我有一个应用程序,我正在创建多个 goroutine 来同时执行某个任务。所有工作协程都会等待条件/事件发生,一旦事件被触发,它们就会开始执行。创建完所有goroutines后,主线程在发送广播信号之前应该知道所有goroutines确实处于等待状态。
我知道这可以使用通道来完成(这是推荐的),但我也发现 go 的同步包很有趣。只是想弄清楚如何使用同步包而不是通道来实现相同的功能
package main
import (
"fmt"
"sync"
"time"
)
var counter int
func worker(wg *sync.WaitGroup, cond *sync.Cond, id int) {
fmt.Println("Starting Goroutine ID:", id)
// Get a lock and wait
cond.L.Lock()
defer cond.L.Unlock()
fmt.Println("Goroutine with ID: ", id, "obtained a lock")
// Do some processing with the shared resource and wait
counter++
wg.Done()
cond.Wait()
fmt.Println("Goroutine ID:", id, "signalled.
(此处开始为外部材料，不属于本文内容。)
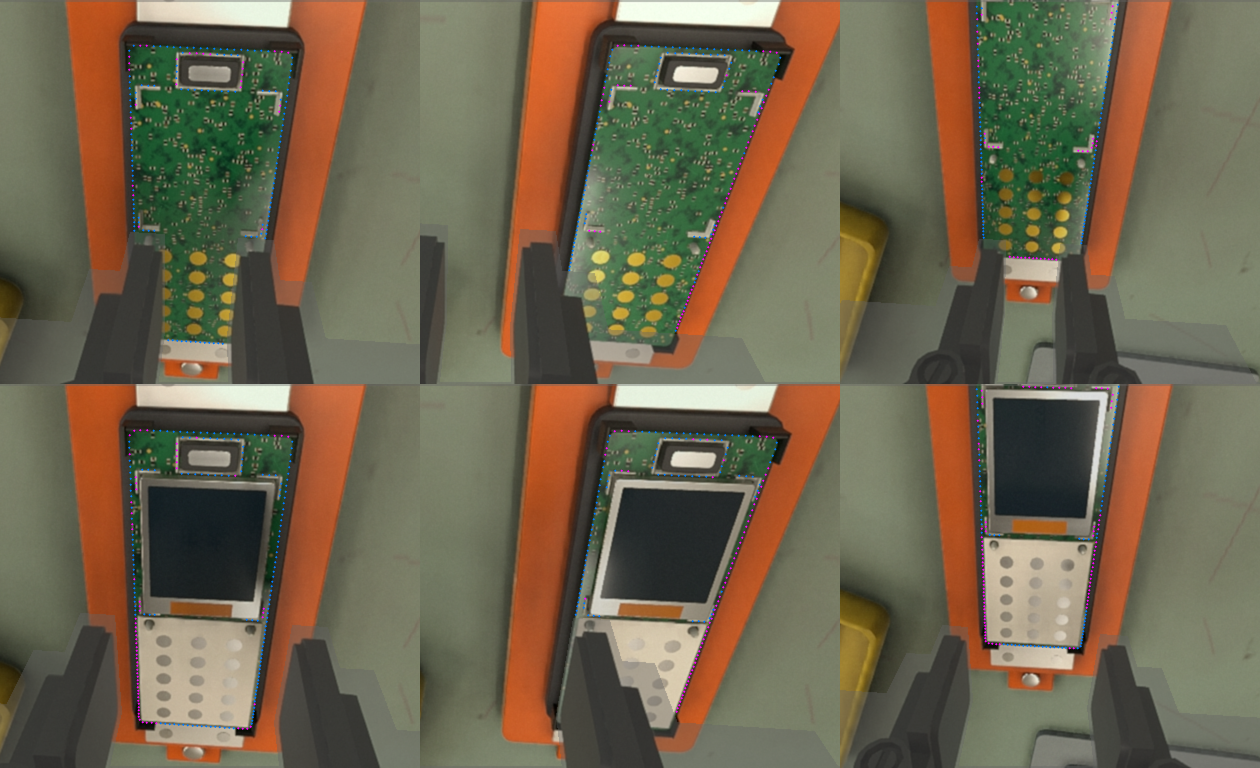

Continuing...")
}
func main() {
var wg sync.WaitGroup
cond := sync.NewCond(&sync.Mutex{})
counter = 0
for i := 0; i < 5; i++ {
wg.Add(1)
go worker(&wg, cond, i)
}
wg.Wait() // Wait()'ing only until the counter is incremented
// How to make sure that all goroutines you created are indeed wait()'ing ?????
cond.Broadcast()
time.Sleep(2 * time.Second)
cond.Broadcast()
fmt.Println("Final value of the counter is", counter)
}
如果我在最后 3 行中不使用以下语句(fmt.Println 除外)
time.Sleep(2 * time.Second)
cond.Broadcast()
我得到以下输出..
Starting Goroutine ID: 4
Goroutine with ID: 4 obtained a lock
Starting Goroutine ID: 3
Goroutine with ID: 3 obtained a lock
Starting Goroutine ID: 1
Goroutine with ID: 1 obtained a lock
Starting Goroutine ID: 0
Goroutine with ID: 0 obtained a lock
Starting Goroutine ID: 2
Goroutine with ID: 2 obtained a lock
Final value of the counter is 5
Goroutine ID: 3 signalled. Continuing...
理想情况下,每个 goroutine 都应该能够打印
Goroutine ID: 3 signalled. Continuing...
以及相应的 goroutine id。我们无法打印它,因为并非所有 goroutine 都发出信号,因为其中一些 goroutine 甚至没有处于等待状态。这就是我添加 time.Sleep 的原因,这不是一个实际的解决方案。
我的问题是..我怎么知道所有的goroutine实际上都在等待条件cond.Wait()..Channels是一个解决方案,但我想知道如何使用go的sync包来做到这一点?